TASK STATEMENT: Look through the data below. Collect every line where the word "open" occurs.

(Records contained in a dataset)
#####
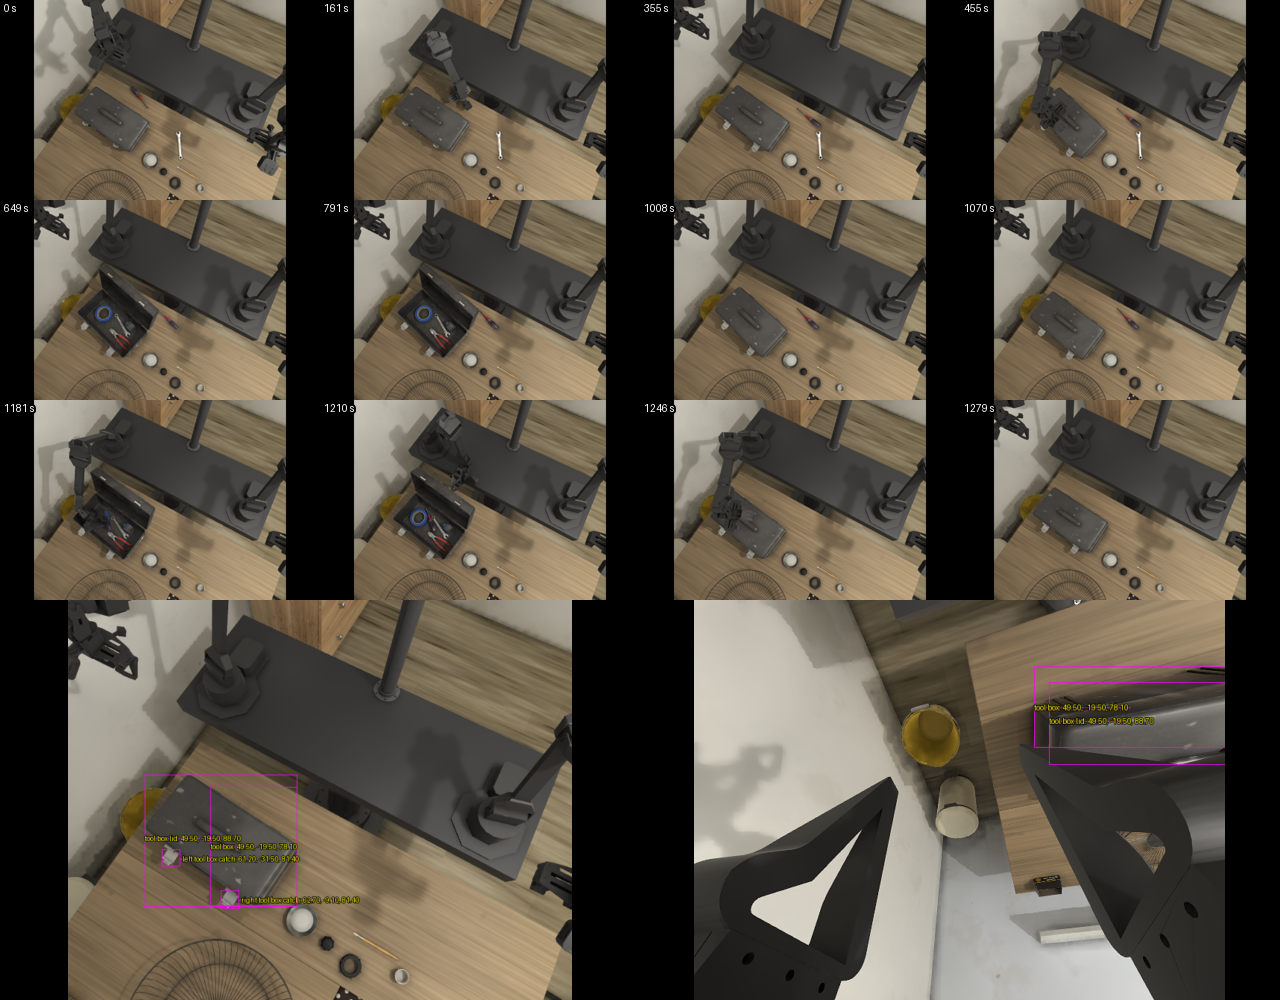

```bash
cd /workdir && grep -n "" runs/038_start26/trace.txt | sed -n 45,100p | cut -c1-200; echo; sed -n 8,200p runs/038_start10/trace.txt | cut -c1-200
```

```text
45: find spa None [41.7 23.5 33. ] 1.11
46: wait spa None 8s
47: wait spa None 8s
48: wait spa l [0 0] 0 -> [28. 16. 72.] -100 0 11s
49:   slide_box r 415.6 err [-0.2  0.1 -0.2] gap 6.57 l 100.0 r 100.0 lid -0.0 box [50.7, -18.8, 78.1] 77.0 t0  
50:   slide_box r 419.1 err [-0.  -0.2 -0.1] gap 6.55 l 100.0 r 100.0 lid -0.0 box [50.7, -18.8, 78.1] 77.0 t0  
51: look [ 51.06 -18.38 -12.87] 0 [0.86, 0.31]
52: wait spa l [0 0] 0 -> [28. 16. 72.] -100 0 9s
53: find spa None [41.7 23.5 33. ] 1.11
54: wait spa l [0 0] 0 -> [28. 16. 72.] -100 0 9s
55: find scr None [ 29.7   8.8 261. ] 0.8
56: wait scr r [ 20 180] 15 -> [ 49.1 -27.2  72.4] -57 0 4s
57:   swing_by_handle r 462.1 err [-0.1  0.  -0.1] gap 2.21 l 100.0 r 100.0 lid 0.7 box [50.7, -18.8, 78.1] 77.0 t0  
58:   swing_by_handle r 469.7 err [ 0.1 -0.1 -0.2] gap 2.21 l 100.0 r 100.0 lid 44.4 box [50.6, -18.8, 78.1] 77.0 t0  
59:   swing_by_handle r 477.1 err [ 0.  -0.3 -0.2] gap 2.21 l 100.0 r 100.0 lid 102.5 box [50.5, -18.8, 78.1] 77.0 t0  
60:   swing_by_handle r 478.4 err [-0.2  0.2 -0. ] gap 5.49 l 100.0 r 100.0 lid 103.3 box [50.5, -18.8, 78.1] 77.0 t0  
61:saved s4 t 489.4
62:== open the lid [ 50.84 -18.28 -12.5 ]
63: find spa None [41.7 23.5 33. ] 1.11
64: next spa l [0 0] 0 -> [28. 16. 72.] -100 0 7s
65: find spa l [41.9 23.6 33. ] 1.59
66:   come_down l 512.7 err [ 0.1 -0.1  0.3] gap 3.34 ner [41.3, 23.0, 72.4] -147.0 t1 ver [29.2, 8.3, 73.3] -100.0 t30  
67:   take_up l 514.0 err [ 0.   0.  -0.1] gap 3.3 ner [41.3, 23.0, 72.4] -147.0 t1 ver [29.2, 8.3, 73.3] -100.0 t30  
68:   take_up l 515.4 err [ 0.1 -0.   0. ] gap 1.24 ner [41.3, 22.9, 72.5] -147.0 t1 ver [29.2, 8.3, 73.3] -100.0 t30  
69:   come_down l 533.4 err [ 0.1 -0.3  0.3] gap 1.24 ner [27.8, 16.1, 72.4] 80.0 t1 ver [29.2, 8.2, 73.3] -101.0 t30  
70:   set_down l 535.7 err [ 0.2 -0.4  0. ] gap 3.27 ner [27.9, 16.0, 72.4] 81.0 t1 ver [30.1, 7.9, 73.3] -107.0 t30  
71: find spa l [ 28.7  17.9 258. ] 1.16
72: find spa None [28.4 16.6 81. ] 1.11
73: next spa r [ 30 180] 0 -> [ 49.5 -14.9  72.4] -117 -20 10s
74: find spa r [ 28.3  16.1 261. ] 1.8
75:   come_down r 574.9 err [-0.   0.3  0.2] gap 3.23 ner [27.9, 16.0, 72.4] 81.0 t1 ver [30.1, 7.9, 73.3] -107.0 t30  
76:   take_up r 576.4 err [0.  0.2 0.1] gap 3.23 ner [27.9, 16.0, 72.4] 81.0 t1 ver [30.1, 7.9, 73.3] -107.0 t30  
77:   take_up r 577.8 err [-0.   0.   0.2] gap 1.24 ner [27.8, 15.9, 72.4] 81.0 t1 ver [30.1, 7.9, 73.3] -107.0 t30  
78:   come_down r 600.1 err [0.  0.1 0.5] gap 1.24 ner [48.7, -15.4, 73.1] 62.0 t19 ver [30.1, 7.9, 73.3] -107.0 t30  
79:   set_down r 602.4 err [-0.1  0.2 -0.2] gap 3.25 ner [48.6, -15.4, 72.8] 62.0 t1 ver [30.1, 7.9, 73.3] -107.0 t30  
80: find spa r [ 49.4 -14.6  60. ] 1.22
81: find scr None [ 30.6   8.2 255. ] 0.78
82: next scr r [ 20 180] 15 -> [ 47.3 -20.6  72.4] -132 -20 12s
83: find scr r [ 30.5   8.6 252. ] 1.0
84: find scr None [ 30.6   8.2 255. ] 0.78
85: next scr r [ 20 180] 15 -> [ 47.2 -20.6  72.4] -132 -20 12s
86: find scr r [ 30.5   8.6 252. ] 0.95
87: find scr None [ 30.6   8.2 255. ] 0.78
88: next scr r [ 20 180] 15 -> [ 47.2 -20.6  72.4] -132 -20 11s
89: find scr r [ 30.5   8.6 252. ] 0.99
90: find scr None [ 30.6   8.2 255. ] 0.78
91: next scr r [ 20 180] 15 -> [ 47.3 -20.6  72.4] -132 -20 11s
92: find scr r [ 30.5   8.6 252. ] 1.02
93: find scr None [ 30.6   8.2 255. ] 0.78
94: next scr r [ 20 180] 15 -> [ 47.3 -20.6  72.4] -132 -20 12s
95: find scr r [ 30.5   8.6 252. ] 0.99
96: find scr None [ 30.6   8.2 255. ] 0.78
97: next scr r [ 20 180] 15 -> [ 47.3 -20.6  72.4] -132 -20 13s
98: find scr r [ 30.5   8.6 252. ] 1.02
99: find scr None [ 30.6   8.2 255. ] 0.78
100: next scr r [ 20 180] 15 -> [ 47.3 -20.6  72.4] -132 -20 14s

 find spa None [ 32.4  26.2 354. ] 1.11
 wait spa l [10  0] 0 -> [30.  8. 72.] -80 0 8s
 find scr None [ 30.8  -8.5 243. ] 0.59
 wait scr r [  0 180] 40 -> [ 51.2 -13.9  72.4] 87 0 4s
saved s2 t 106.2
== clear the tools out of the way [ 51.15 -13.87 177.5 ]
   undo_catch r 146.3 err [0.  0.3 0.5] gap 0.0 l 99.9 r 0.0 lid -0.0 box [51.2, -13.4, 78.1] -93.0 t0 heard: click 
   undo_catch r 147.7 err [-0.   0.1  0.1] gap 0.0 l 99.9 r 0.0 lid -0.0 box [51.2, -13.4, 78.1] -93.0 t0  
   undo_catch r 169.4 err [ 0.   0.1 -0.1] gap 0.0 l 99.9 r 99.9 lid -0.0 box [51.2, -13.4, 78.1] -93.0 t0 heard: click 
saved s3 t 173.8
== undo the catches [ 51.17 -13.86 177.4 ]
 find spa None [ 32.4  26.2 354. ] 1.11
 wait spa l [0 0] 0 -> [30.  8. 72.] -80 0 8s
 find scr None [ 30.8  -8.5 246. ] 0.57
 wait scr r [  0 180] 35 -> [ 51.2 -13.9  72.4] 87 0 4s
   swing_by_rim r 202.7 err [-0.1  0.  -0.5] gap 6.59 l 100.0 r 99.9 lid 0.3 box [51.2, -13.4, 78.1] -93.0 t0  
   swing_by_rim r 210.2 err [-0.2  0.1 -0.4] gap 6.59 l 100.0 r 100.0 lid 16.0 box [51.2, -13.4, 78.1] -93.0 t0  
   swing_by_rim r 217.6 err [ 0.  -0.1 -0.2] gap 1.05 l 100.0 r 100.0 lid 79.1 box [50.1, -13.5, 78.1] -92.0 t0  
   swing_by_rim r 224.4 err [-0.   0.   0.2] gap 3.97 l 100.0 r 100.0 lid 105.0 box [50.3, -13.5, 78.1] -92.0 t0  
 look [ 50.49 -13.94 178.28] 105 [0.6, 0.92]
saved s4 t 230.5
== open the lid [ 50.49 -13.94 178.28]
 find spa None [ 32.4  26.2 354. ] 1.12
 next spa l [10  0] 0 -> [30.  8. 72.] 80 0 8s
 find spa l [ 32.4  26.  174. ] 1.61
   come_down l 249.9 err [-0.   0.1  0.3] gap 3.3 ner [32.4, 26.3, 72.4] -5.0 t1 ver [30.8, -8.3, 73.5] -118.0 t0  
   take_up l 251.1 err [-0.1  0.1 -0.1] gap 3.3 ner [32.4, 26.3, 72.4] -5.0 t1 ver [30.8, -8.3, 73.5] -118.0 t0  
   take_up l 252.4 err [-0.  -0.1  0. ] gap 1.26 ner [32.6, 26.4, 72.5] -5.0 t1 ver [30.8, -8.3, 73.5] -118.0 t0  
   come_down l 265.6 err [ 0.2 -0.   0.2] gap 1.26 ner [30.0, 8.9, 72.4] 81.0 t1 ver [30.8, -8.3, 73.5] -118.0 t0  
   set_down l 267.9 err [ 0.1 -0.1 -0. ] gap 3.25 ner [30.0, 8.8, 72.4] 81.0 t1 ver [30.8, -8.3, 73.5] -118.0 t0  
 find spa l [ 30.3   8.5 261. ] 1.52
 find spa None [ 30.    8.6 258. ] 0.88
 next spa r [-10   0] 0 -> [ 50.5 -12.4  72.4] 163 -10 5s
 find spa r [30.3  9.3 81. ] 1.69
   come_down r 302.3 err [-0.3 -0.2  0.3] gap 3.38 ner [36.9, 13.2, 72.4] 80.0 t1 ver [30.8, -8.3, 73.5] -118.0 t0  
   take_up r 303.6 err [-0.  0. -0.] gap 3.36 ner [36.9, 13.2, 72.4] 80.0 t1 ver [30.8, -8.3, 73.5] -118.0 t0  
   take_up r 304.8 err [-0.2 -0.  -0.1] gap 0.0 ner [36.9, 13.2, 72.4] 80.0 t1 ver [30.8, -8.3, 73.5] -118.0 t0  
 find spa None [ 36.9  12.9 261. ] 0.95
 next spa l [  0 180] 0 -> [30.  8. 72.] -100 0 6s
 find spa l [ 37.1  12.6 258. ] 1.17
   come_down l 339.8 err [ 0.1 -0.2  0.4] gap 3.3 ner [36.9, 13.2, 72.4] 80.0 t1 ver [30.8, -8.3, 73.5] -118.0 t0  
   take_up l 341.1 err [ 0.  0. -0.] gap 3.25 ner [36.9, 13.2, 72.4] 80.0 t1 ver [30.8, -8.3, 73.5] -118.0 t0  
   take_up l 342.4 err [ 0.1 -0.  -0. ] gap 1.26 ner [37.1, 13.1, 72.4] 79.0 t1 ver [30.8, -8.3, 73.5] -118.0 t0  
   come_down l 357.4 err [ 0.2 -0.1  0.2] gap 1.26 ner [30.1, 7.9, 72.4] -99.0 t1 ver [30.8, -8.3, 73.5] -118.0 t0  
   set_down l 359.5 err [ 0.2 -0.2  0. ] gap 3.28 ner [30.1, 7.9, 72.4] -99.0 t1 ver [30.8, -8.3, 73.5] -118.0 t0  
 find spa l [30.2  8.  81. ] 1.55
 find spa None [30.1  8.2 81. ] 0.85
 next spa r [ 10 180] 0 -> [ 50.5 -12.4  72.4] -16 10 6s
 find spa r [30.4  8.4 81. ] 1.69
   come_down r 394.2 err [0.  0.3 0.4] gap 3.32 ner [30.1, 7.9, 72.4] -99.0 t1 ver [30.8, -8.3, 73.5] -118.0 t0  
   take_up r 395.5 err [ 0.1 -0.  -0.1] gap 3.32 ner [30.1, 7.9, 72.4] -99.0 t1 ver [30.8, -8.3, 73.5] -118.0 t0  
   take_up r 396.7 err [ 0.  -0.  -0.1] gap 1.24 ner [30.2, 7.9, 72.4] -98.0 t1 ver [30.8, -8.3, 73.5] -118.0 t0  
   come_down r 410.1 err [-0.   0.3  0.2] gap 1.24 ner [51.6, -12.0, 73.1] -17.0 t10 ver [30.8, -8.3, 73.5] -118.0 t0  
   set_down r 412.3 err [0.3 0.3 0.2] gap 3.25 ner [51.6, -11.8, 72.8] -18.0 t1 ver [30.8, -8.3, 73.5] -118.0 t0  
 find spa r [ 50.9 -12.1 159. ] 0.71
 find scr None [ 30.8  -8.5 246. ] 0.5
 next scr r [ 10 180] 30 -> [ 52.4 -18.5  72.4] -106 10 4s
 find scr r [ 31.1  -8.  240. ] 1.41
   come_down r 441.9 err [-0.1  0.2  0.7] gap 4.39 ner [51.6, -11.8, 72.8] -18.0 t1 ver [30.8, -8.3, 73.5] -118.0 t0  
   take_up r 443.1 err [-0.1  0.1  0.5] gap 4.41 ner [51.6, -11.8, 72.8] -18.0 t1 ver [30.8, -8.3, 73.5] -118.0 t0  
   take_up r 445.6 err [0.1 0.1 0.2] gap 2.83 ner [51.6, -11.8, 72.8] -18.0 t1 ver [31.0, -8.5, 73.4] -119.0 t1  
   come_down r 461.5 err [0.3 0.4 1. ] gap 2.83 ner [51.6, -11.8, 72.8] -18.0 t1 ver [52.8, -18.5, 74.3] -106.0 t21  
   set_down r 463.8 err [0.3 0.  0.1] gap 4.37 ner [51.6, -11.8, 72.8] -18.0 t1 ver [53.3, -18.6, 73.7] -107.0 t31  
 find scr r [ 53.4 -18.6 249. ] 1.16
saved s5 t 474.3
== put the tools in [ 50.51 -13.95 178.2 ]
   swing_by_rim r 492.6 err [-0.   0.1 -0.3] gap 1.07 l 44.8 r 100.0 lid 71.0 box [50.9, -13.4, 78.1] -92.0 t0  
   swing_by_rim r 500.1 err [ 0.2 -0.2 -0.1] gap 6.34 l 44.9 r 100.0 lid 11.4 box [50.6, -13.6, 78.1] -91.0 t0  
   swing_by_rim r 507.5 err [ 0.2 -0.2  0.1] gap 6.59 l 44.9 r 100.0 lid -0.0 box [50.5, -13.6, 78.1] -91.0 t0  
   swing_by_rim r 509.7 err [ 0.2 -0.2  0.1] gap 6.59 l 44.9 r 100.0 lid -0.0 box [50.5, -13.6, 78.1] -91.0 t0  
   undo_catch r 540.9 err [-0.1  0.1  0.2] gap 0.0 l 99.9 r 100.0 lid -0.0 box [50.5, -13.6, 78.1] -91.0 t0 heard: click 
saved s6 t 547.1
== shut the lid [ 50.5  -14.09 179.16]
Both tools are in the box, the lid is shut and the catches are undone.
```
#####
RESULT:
62:== open the lid [ 50.84 -18.28 -12.5 ]
== open the lid [ 50.49 -13.94 178.28]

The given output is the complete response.